LD:  Me too.  You know I was going to do
Brokeback Mountain.  That was the most devastating thing.  It’s a very sore subject and I
really want to delve deep into the down low in a way that is my version of
American Beauty where we really understand it and it’s affect
on the community and on African American women.  Because when I went to do research for Precious at the Gay Men’s Health Crisis
in Chelsea (in Manhattan) and Marjorie the fabulous black woman.  Honey, she gave me some information that was staggering.  The
people that were in there were not gay men.  Primarily they were African American women.  And that shit was deep.  I mean, what
the fuck?  Gay men – we have our shit together for the most part.  But women who are in love with these FedEx workers and these
UPS men they got their legs spread wider than Baryshnikov, you know?  And they’re infecting our women and it’s very disturbing to
me because they’re afraid to be out in the church and lose their jobs and lose their friends and be disconnected from the family.  It’s
very hard being out, man.  Ain’t no fuckin’ joke.  Everybody thinks it’s so easy to be out.  It is not easy being out.  I’d fuckin’ have
an office on Sunset Boulevard right now (laughs) if I were on the DL.  Life is easier.

WCT:  That reminds me that several gay directors have gone on the record saying that it might be prudent for leading man types to
stay closeted at this time.  How do you feel about that Lee?

LD:  I feel horrible.  I feel horrible.  I have to say that I in the beginning was like that.  “Oh, he’s gay.  He shows.”  Now what does
that say?  I think that’s self-hatred.  In the beginning of my career I was a perpetuator of that whole thing.  I know guys now who
are decision makers that do that, “Oh, he’s gay we can’t hire him.”  Well fuck that.  You know what?  In any seed are the mavericks
of the world like my very good friend Rupert Everett.  Could things have gone differently for him had he not at the height of his
career exposed himself?  We’re more open, society is, to women that do it but I think that this is too much.  But I don’t think it’s
going to be for long, though.  I’m not just being optimistic.  I really don’t believe that race or sexual gender will be I pray in my
lifetime but I know very soon will not be as much of an issue.

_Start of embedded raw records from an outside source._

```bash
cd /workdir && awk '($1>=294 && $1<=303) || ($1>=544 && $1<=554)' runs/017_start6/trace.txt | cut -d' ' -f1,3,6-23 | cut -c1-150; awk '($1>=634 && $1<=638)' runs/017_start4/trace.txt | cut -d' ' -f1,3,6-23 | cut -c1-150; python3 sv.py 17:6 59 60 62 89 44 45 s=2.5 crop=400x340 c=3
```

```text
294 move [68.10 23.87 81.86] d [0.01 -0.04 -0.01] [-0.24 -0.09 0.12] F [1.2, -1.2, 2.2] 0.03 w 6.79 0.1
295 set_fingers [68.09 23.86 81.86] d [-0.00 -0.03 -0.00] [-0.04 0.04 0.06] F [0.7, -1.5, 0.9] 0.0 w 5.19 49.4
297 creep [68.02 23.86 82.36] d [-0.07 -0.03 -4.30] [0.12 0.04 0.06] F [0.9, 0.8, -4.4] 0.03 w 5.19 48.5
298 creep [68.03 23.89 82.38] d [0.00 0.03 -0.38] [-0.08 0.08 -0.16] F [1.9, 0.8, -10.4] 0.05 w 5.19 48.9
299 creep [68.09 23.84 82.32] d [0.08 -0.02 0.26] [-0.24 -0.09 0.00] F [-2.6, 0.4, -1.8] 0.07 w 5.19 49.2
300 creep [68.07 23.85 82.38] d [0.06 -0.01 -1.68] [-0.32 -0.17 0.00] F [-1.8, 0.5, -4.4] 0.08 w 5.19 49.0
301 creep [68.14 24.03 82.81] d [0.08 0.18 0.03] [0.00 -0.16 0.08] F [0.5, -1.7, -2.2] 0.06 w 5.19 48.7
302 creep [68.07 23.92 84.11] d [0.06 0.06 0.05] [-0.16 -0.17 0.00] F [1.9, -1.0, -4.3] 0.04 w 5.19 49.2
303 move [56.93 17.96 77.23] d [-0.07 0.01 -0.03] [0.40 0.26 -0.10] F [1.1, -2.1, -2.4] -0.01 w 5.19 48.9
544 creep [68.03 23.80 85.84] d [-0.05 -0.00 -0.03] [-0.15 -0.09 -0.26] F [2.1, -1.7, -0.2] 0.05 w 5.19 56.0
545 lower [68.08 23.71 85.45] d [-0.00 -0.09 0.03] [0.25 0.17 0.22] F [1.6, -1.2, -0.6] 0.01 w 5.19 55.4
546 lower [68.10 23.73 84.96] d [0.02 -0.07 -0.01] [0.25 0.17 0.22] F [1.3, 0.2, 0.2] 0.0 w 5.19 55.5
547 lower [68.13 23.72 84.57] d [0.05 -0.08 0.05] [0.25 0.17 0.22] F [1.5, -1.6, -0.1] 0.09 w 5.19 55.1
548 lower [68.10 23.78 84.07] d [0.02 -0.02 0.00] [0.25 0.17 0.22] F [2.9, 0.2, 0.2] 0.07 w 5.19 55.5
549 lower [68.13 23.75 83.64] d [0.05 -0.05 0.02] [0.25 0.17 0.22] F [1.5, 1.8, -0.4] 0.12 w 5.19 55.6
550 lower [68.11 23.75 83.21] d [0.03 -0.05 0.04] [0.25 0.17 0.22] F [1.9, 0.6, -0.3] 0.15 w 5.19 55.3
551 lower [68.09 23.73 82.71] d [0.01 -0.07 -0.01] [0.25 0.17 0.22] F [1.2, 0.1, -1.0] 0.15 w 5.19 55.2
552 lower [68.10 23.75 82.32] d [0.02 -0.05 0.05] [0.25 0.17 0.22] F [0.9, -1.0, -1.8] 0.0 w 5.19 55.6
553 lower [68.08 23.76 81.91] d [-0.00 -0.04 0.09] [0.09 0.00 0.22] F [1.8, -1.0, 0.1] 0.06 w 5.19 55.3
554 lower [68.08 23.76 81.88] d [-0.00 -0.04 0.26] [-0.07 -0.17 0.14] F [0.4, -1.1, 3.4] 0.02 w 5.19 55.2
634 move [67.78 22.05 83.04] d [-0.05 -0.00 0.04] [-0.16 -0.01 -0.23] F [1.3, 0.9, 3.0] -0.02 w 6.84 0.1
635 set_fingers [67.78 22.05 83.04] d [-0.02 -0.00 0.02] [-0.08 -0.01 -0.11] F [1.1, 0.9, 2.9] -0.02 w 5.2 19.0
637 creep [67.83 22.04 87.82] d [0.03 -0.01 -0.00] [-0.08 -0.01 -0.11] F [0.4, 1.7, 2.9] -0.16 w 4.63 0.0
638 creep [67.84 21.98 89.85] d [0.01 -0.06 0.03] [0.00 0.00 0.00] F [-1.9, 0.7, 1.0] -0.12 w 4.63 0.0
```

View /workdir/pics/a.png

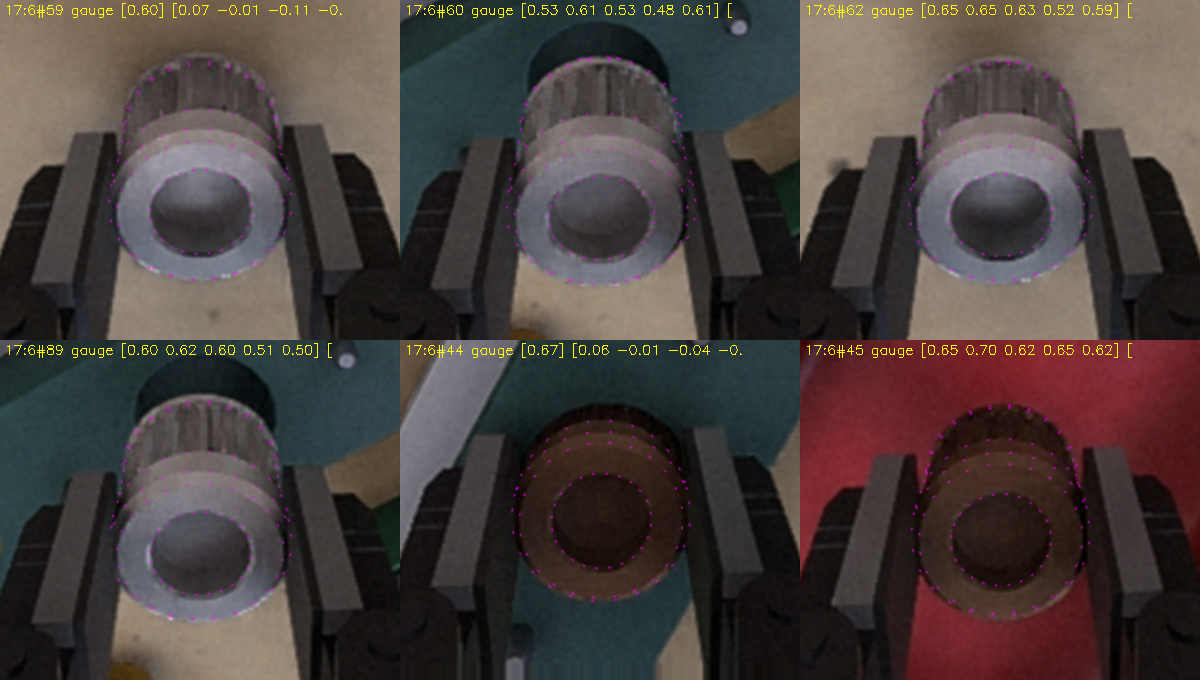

WCT:  There’s a lot to tackle.

LD:  So much I want to do.  It’s all hitting me at once but I have to stay focused and pray that two people see
Precious so I’m doing
the dog and pony show first before I really commit wholeheartedly to the next thing.  I think gay men and women will so identify with
the characters and the truth in this because they’re especially Precious.